Cultural Renaissance: Interview with CCAA Director Anna Liu

by Chris Moore 墨虎恺
translated by Daniel Szehin Ho 何思衍

In 2012, Anna Liu became the Director of the Chinese Contemporary Art Award (CCAA). Founded in 1997 by the influential Swiss collector Uli Sigg, CCAA is a bi-annual award dedicated to promoting, developing and cementing the importance of contemporary Chinese art as it unfolds. Here, Anna Liu gives Randian her perspective on the nature of CCAA, its challenges and aims. 

[image] Anna Liu 刘栗溧

Chris Moore: What is CCAA’s role now—as a prize, but also as an institution?

Anna Liu: I believe that as China’s first international award for contemporary art, CCAA encourages independent creation and innovation by contemporary Chinese artists; at the same time, it provides a platform for international and domestic audiences to discuss the current state of contemporary Chinese art, as well as the direction in which it is heading. Due to these functions that we serve, we cannot help but become an important bridge to the rest of the world in terms of introducing top-quality contemporary art works.
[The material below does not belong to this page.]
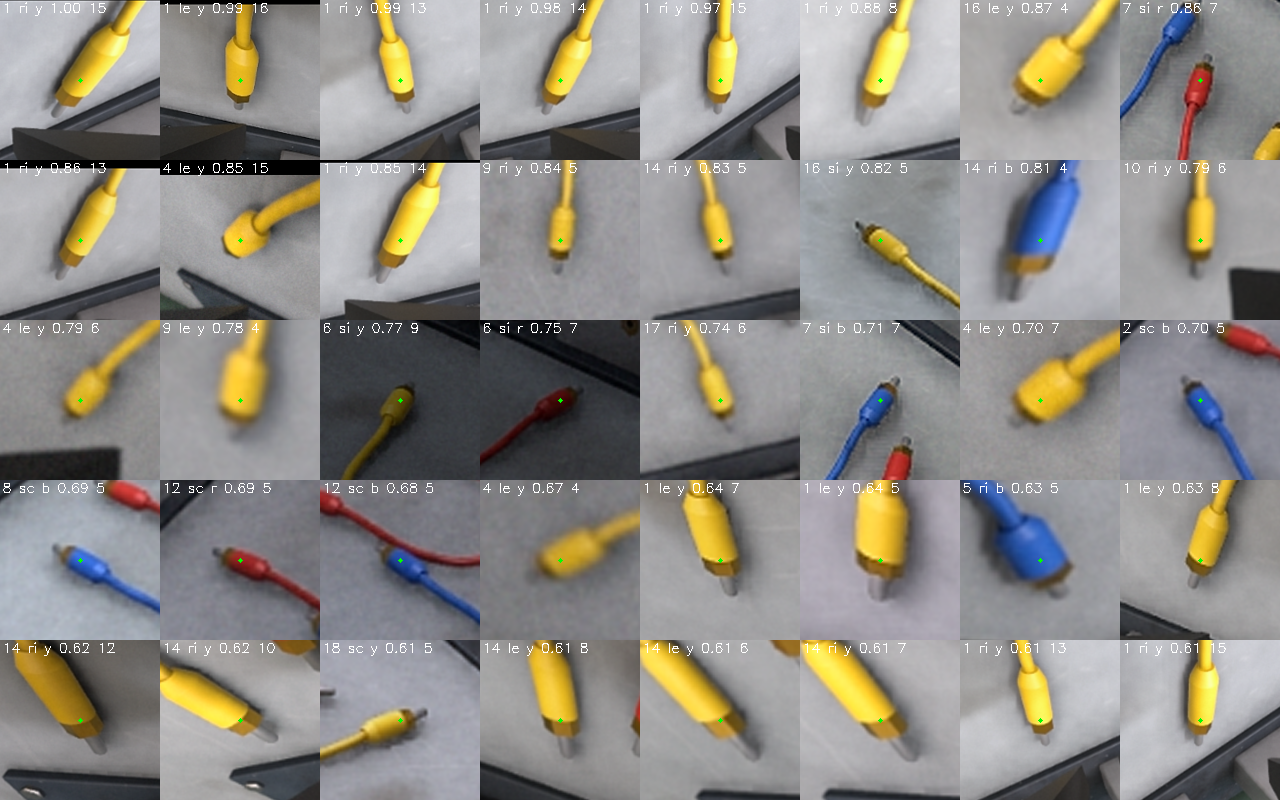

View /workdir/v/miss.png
As an academic institution, CCAA focuses more on sharing the results of our research with the public and artists through various means. From 2013 onwards, we began sorting through 15 years’ worth of archives at CCAA, and gradually opened them up as a public resource. We are ready to be connected to the public; we will also organize academic exchanges related to art at our new offices.

CM: CCAA speaks to multiple audiences, both local and international. How does it address their respective and even competing needs? What do you see as being the particular challenges of communication—international and local—facing both CCAA and contemporary art in China generally?

AL: I think CCAA cannot satisfy everyone’s expectations. Our jury members hail from different countries, but one thing is very clear: there is one discussion happening at CCAA, not two. CCAA’s task is not to satisfy everyone’s expectations, but rather to lead and create an influence through its longstanding academic standards of selection. The main goal is to attract even broader attention through this award and our discussions.

CM: Besides celebrating 15 years of CCAA, what are the aims of holding this exhibition?

AL: Another reason is that the fifteen years of CCAA from 1998 to 2013 happen to be the period when Chinese contemporary art emerged from almost nothing—thus, a crucial period of development. As the first award in China with the participation of international jury members, the award has quietly influenced how this historic period will be written about—in terms of Chinese contemporary art, including the award winners and nominees.

The other point is that in 2013, CCAA established its foothold (offices) in Beijing in the hope of building greater links between this award and the Chinese public—making the award, as well as the information we have amassed, more open. This exhibition is a start; rather comprehensively, it presents the research results of CCAA to the public—including the internal operative mechanisms and international structural operations methods, concept and standards—allowing the audience to understand CCAA better.

CM: What are the principal difficulties of running an institution like CCAA in China?

AL: Running a private, non-profit organization in China involves many difficulties. Other fields also face this. First of all, most people in China do not particularly understand the difference between a market-based organization and a non-profit organization. Another thing is that the system governing charitable organizations is not very adequate. So, whether in terms of the government or the general public, there isn’t a great degree of concern or understanding for charitable non-profit organizations—in terms of their origins, aims or mode of operation. The support from the whole society as well as from specific organizations is therefore very weak; the government’s stance is also relatively weak.

Of course, our current funds come from the founder. I feel that, along with so many years of heady growth in Chinese culture, there also needs to be interest from society at large in a cultural renaissance, and more interest in non-profit, academic organizations.